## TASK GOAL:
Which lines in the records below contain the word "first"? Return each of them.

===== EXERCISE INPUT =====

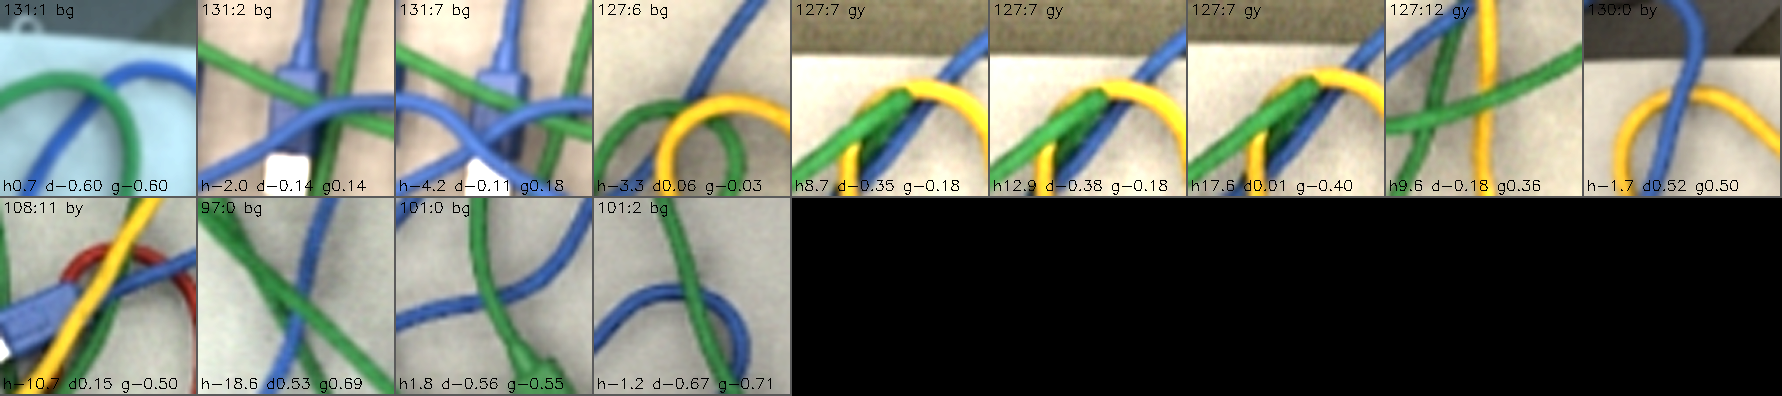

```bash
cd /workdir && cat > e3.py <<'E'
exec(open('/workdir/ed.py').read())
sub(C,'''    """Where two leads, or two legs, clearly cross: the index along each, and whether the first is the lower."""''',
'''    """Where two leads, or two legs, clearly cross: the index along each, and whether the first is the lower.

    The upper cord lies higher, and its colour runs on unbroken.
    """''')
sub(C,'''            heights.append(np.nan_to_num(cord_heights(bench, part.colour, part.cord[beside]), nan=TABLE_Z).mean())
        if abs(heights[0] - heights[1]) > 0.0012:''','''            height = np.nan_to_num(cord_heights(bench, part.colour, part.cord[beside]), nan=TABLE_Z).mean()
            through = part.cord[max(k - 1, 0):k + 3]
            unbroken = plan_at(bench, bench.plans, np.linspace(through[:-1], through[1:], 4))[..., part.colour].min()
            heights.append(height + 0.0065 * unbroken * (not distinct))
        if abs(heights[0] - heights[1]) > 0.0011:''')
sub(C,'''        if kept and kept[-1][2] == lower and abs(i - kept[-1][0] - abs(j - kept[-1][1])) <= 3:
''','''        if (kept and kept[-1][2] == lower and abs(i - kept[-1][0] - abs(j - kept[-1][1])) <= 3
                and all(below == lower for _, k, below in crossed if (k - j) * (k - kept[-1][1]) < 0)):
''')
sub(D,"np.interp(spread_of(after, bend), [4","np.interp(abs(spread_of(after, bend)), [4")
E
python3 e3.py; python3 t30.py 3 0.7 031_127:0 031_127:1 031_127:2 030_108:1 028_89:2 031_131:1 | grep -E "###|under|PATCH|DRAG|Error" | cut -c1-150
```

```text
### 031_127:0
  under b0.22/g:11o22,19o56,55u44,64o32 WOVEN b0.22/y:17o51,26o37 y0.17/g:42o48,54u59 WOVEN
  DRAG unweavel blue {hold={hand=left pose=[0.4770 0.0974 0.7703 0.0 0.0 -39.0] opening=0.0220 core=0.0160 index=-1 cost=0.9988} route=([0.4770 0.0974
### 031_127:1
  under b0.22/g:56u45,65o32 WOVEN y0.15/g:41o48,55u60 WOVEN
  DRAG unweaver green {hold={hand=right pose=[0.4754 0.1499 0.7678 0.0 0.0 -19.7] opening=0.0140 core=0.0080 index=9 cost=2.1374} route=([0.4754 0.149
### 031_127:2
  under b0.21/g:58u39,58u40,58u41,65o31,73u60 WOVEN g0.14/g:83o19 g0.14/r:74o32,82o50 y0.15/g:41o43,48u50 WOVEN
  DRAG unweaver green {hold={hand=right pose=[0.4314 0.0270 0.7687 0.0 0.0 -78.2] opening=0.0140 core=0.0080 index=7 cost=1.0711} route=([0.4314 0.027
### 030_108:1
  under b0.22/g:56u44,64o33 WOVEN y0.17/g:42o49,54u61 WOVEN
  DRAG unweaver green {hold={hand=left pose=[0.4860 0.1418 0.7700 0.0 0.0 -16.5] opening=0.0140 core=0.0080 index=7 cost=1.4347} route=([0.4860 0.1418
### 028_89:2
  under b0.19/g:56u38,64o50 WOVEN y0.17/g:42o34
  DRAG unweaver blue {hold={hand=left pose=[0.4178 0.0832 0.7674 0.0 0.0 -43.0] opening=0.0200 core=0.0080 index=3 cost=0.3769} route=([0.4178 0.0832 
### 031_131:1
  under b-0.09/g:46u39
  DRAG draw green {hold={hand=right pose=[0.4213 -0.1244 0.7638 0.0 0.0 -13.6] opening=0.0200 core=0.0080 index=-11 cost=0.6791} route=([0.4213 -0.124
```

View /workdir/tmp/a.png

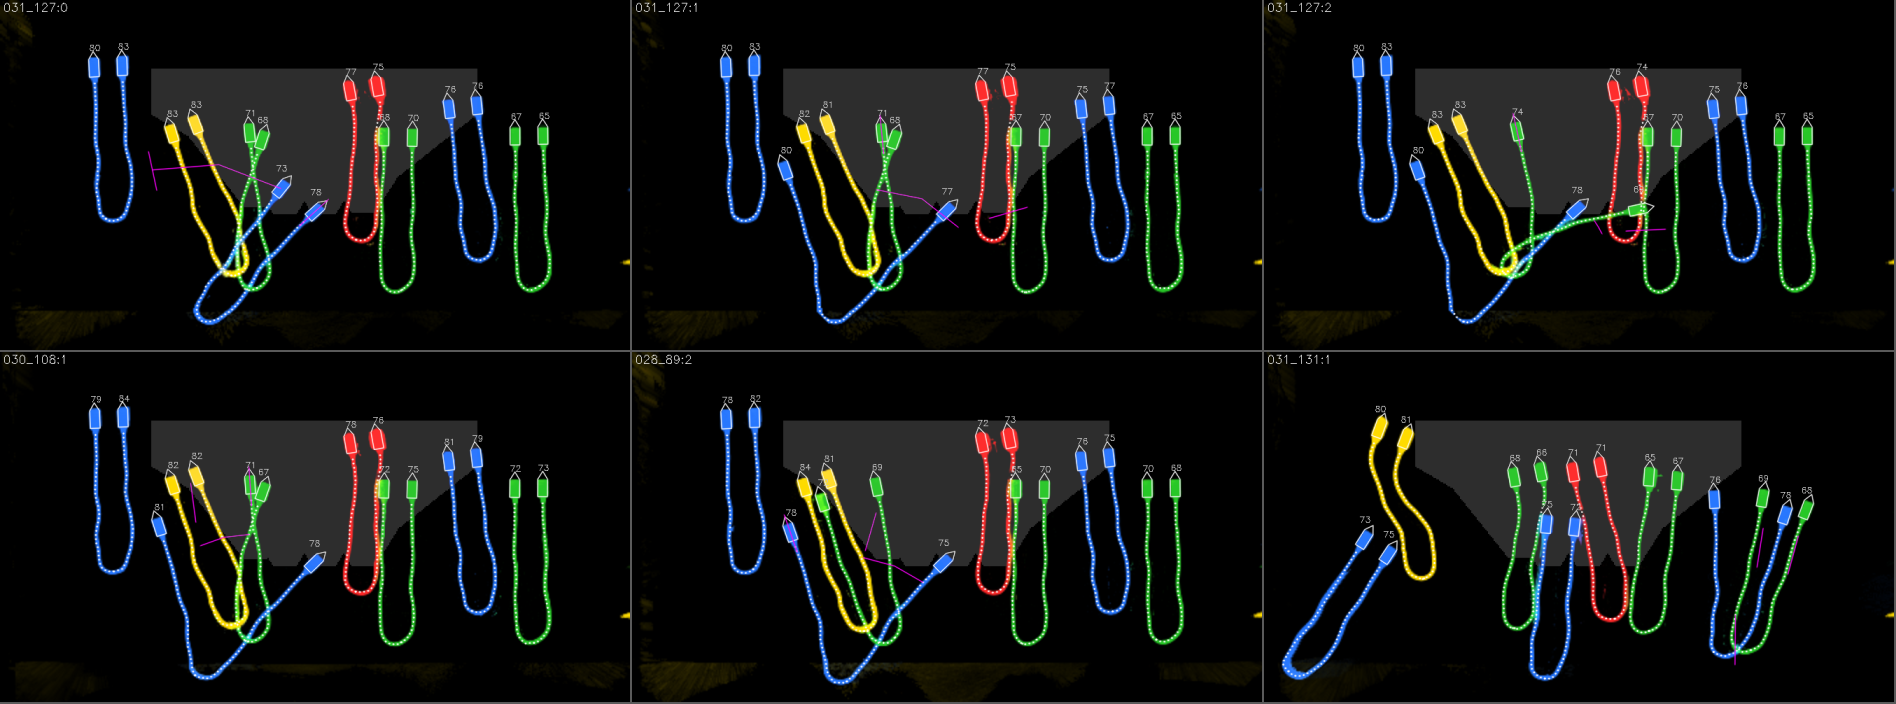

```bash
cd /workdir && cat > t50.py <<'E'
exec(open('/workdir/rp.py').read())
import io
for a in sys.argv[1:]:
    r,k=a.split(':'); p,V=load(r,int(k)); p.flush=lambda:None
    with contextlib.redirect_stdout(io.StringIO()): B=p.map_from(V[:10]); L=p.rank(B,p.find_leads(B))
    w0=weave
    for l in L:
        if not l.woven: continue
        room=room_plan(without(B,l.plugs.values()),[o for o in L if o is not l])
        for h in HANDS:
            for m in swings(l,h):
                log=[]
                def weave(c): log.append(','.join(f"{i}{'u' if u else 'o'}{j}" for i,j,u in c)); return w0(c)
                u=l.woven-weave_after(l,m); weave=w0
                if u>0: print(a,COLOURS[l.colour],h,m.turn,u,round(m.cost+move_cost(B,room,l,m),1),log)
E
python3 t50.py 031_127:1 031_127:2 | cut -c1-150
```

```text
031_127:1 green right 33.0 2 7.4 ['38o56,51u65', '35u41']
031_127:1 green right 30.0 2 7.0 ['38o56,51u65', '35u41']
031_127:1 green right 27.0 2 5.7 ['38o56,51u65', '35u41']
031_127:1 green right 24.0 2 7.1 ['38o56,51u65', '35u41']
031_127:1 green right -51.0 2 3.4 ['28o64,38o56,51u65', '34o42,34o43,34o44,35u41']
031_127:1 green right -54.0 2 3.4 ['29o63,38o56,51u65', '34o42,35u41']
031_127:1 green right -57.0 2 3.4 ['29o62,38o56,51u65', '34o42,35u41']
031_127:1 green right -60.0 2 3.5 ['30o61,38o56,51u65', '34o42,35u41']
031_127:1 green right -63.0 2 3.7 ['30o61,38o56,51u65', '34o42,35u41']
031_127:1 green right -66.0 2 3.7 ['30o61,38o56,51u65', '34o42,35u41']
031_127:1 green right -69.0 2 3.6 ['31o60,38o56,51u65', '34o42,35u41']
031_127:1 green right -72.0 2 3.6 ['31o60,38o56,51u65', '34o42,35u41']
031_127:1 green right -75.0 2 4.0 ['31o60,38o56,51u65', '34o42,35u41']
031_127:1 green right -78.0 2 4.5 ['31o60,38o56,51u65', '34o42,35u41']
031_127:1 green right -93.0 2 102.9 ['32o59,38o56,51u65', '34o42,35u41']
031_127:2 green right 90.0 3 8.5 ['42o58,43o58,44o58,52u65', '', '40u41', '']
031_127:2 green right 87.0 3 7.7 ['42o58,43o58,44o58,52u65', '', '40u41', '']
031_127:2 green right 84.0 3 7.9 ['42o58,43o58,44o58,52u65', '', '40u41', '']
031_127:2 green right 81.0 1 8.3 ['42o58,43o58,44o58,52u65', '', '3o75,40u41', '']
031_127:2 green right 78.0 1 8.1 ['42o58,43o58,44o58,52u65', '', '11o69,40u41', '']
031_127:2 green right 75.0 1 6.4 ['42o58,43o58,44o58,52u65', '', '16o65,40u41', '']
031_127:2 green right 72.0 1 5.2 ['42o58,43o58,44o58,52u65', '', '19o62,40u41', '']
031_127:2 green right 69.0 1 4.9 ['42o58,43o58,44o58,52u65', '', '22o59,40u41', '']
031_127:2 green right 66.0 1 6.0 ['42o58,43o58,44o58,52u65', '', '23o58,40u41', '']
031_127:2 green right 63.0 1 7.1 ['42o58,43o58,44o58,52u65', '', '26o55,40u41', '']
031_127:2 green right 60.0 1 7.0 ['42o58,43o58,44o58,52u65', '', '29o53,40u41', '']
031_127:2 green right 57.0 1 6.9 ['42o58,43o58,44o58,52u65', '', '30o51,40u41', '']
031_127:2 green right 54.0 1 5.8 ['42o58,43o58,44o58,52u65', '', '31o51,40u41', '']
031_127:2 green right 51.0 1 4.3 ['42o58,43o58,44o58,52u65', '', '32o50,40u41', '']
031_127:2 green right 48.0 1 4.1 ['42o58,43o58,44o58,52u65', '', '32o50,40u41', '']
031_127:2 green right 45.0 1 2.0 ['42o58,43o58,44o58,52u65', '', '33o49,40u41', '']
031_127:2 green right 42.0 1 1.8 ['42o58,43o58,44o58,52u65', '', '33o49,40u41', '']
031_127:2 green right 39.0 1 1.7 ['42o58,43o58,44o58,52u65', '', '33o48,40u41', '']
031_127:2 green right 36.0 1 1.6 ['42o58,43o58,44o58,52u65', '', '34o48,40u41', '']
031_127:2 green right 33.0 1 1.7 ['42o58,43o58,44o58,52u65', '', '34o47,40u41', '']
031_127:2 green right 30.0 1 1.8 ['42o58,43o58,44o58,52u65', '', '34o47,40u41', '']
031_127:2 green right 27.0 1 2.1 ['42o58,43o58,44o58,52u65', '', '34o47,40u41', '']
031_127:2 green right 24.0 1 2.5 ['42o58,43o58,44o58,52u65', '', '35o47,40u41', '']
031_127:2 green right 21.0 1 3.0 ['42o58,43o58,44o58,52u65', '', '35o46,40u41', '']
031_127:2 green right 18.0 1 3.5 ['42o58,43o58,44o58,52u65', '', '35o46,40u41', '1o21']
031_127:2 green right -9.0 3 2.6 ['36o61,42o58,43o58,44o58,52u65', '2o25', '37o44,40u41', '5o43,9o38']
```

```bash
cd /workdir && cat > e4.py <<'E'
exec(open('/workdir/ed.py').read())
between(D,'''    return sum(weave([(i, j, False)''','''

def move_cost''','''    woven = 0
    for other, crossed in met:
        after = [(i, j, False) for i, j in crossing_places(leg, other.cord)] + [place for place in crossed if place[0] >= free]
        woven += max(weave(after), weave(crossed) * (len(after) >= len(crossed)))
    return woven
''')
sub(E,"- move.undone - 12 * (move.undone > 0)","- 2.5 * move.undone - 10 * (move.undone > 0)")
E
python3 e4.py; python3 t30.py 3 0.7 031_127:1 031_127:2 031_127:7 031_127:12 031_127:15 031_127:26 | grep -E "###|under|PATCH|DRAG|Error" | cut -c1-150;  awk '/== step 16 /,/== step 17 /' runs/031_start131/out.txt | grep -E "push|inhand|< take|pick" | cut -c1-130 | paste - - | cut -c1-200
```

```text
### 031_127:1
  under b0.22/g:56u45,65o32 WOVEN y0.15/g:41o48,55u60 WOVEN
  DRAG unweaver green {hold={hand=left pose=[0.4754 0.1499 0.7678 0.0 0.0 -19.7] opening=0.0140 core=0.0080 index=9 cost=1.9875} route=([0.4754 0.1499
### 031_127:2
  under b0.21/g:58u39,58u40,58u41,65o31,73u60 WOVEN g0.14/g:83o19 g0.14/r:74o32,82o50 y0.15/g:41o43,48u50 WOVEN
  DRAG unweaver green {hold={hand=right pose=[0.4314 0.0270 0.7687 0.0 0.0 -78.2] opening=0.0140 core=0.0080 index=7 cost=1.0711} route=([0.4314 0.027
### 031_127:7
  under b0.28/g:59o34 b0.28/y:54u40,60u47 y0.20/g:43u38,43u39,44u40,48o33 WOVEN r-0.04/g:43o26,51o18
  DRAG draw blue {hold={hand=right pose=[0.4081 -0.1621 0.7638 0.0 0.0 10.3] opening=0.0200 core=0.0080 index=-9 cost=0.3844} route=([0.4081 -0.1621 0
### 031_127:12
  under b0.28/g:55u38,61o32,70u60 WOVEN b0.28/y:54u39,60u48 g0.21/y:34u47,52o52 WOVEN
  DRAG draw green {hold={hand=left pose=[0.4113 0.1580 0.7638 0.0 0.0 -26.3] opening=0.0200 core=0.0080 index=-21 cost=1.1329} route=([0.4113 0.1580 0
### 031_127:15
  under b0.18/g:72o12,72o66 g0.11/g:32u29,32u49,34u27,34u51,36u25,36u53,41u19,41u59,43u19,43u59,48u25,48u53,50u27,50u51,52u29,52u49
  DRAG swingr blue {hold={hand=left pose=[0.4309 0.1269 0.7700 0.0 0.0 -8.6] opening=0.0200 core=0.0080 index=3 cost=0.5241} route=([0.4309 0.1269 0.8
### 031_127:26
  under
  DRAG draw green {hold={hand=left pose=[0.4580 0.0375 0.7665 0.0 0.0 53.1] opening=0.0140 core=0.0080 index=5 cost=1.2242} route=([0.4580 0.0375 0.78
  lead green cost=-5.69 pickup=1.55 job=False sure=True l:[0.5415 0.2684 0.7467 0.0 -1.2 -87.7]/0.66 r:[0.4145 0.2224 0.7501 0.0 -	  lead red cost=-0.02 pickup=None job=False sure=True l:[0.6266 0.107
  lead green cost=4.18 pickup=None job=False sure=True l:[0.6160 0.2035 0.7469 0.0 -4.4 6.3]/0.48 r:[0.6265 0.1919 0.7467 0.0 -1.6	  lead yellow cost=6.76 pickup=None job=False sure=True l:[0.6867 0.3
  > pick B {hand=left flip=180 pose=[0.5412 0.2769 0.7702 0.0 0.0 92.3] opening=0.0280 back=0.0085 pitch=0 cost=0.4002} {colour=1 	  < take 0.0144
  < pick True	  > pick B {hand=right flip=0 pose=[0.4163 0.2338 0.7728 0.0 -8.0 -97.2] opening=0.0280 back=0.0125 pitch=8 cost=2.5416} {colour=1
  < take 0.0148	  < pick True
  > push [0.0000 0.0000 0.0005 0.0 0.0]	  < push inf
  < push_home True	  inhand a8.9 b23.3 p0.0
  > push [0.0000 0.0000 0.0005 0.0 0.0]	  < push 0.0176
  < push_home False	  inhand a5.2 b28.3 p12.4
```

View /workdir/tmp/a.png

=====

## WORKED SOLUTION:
sub(C,'''    """Where two leads, or two legs, clearly cross: the index along each, and whether the first is the lower."""''',
'''    """Where two leads, or two legs, clearly cross: the index along each, and whether the first is the lower.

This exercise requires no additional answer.